I defended Richard Sherman in the immediate aftermath of his postgame shoutout to Michael Crabtree. I supported the idea that an athlete coming off such an emotional win just moments earlier has the right to lose their mind in the moments following the game. However, as the days went by and the Beats Audio commercials began to air, I started feeling as if I may have gotten played a little bit.  Richard Sherman is clearly a very smart man and the further away we got from the Erin Andrews interview the more it appeared that he orchestrated the entire event and the fallout from it. I understand the need to market oneself and maximize your earning potential off the field. I get that for defensive backs it’s particularly hard to break through and make a name for yourself publicily. And with all of that in mind I say, well played Richard Sherman! Now, please shut the hell up.

6. New Jersey vs. New York

People from New Jersey are feeling slighted because New York is getting all the attention the week and New Jersey is being ignored. Of course it is, it's New York and that's New Jersey! That's part of the deal. New Jersey is always second fiddle to New York. That's what gives people from New Jersey the massive chip on their shoulders. The one that makes them massive successes someday. The desire to one day have enough talent to make it in New York. 

Hell, I'm from New Jersey. I was born here and I'll most likely die here. But that's only because I can't afford to die in New York City.

7. The Weather

Early in the week I wrote I was hoping for two feet of snow. While this was a longshot, I honestly thought it was the one fool-proof way to enjoy Super Bowl Sunday this year. I honestly thought the weather was poised to make Seattle an overwhelming favorite. Now, a mere few days later, God has apparently revealed himself as a Broncos fan. The temperature will be in the high 30s at gametime with very limited wind. So, we can now stop talking about it right?
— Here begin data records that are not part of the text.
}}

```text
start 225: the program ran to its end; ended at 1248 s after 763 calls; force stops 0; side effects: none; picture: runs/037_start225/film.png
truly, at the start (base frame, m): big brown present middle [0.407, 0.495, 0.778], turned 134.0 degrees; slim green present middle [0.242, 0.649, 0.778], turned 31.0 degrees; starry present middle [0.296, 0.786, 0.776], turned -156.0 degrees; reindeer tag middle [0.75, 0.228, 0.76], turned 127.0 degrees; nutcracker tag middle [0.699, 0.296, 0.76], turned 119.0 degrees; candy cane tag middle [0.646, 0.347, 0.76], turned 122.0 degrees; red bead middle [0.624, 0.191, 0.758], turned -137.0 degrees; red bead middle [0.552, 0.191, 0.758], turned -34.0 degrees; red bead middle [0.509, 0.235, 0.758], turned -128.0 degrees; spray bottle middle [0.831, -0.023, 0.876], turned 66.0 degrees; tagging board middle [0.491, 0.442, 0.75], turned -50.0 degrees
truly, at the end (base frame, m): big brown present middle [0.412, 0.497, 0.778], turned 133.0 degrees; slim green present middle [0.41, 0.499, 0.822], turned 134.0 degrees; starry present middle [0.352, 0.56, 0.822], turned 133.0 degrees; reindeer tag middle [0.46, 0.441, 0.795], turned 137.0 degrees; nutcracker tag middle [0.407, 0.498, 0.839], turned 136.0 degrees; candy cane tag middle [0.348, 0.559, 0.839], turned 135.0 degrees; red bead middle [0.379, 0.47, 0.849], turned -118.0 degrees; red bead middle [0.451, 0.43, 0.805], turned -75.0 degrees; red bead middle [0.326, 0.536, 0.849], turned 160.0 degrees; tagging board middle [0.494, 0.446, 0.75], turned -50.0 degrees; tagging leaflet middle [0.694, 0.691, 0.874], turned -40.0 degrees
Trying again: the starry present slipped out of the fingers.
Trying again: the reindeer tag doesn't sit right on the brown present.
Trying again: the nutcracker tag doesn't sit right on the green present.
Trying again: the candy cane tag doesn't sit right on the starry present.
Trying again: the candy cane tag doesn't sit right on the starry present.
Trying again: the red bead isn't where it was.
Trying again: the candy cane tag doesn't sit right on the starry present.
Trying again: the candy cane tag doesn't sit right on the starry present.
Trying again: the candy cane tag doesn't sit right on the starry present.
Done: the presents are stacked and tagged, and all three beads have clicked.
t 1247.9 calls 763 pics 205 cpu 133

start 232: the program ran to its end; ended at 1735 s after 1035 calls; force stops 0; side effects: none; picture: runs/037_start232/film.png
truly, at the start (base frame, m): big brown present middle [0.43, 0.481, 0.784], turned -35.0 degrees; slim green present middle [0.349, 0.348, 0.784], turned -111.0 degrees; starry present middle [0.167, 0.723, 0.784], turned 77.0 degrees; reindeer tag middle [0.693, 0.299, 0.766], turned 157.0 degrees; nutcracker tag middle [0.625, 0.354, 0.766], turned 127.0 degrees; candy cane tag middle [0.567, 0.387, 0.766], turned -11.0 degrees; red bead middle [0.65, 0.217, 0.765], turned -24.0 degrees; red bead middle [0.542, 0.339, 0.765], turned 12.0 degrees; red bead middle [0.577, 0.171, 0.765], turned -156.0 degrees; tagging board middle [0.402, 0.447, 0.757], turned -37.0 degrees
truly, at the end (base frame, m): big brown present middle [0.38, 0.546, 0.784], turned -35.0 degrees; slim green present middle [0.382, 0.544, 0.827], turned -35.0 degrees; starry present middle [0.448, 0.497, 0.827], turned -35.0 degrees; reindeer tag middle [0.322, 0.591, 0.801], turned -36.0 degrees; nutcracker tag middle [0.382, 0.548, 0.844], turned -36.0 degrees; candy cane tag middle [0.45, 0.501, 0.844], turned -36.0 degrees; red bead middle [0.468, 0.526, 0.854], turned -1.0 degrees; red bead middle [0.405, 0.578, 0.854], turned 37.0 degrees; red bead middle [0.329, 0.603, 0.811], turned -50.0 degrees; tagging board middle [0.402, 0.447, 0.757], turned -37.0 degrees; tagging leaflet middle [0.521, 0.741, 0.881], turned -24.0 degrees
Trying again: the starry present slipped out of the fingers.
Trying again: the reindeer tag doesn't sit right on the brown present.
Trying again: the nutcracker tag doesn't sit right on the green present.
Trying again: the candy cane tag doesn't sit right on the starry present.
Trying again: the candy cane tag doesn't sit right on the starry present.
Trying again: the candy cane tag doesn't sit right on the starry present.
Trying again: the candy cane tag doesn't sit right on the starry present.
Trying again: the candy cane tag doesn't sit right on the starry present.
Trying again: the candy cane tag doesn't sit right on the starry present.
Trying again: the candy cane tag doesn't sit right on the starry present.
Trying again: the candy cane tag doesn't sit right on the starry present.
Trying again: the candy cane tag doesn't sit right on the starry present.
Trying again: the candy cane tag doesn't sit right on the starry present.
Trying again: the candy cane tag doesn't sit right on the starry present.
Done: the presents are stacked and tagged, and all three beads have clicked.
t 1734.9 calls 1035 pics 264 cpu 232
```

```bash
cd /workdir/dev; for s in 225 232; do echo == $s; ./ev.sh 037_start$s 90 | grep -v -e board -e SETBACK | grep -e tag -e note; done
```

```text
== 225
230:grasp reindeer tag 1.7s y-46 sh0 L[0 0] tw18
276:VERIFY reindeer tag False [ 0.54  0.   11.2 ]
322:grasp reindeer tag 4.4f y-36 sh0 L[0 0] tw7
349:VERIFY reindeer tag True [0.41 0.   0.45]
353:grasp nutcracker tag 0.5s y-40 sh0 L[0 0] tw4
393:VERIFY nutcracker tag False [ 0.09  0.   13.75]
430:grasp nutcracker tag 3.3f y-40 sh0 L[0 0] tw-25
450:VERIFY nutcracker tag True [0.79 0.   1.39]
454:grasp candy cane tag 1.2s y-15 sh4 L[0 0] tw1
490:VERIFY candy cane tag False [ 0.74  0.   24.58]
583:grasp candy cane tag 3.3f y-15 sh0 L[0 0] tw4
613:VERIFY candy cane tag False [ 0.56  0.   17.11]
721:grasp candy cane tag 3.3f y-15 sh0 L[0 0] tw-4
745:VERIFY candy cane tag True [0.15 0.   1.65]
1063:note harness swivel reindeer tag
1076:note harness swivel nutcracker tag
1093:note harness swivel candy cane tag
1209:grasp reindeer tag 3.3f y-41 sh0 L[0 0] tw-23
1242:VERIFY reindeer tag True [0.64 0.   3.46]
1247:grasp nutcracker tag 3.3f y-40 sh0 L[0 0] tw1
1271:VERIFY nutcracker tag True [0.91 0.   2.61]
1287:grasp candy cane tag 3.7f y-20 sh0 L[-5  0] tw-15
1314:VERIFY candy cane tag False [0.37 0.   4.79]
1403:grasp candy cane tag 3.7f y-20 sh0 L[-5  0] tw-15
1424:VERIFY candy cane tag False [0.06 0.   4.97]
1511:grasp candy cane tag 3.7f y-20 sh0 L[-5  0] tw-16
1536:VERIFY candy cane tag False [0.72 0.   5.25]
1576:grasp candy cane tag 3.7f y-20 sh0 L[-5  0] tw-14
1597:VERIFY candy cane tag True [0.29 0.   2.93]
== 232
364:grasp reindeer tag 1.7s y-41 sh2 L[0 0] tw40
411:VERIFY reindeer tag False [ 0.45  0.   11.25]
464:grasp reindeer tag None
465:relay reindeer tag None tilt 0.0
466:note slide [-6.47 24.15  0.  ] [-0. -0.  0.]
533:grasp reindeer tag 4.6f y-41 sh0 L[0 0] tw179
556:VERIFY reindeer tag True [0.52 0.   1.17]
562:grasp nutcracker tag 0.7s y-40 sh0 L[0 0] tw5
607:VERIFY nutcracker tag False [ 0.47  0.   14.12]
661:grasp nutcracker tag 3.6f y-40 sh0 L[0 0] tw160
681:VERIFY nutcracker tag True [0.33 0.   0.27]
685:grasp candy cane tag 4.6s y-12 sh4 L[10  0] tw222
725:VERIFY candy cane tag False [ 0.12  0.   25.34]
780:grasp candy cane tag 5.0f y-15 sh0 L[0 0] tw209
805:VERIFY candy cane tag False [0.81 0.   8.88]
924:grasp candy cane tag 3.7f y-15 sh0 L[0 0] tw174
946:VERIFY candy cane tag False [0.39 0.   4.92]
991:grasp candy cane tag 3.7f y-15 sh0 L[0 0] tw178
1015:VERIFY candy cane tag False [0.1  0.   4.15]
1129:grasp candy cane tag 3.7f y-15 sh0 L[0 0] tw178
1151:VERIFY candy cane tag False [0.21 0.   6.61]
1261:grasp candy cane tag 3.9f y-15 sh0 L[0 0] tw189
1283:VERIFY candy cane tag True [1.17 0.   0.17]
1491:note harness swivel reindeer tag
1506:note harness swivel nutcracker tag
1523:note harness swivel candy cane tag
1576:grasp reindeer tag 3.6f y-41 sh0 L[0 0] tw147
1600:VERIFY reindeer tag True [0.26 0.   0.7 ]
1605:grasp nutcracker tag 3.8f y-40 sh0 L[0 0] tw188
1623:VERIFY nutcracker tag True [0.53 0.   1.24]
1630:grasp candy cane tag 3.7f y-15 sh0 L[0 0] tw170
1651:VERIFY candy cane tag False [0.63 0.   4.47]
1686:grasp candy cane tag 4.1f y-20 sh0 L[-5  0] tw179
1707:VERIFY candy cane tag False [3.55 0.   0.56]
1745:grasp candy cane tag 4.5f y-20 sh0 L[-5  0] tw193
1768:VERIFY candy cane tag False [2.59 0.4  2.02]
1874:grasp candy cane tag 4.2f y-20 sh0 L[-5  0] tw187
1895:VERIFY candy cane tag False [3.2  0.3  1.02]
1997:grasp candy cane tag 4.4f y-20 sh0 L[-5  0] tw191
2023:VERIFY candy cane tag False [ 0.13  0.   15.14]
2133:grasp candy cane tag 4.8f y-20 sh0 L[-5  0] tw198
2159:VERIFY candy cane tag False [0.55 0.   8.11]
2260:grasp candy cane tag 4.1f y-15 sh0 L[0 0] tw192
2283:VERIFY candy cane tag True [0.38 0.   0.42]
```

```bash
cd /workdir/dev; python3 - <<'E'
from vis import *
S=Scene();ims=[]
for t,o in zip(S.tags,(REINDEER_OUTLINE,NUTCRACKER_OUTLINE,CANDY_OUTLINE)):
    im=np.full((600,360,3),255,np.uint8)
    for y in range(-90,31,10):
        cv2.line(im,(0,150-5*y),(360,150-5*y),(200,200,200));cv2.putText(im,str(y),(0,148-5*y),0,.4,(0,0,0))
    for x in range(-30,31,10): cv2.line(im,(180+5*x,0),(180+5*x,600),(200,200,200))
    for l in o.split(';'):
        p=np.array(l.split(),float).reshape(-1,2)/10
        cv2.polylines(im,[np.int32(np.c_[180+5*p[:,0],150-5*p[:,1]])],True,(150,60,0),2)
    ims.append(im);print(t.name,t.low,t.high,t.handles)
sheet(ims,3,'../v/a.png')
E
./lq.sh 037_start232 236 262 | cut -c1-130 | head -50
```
Peyton Manning should have little issue dealing with the elements. This is good for two reasons: One, the game should be played on a neutral field in regards to both location and weather; two, win or lose, the weather won’t be able to be used an excuse for Peyton Manning. It won’t be the entire narrative leading up to the game and I won’t have to listen to weeks and years of “If it was just a little warmer…” I will say, I would still love two feet of snow but this may be the better situation for everyone involved.